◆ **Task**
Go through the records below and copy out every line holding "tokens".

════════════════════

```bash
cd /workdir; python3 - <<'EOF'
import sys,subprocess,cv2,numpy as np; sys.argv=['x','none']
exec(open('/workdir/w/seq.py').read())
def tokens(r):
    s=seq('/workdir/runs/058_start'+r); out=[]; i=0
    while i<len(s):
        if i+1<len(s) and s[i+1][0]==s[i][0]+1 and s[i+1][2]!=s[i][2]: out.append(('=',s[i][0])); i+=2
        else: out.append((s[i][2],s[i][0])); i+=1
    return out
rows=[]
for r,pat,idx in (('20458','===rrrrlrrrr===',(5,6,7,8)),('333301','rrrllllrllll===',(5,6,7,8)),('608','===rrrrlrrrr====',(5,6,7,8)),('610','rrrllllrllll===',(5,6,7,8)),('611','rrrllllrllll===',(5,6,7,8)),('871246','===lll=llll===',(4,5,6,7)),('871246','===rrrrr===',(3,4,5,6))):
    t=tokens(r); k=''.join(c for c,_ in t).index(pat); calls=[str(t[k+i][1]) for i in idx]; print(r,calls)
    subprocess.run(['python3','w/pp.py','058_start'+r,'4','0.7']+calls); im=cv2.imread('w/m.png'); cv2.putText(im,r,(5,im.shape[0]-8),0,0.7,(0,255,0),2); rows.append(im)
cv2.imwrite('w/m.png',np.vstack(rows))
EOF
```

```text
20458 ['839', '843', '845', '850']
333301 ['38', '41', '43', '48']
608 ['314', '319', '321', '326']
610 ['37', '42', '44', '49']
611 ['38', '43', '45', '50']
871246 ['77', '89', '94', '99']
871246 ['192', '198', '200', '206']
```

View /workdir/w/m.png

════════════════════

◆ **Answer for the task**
def tokens(r):
    t=tokens(r); k=''.join(c for c,_ in t).index(pat); calls=[str(t[k+i][1]) for i in idx]; print(r,calls)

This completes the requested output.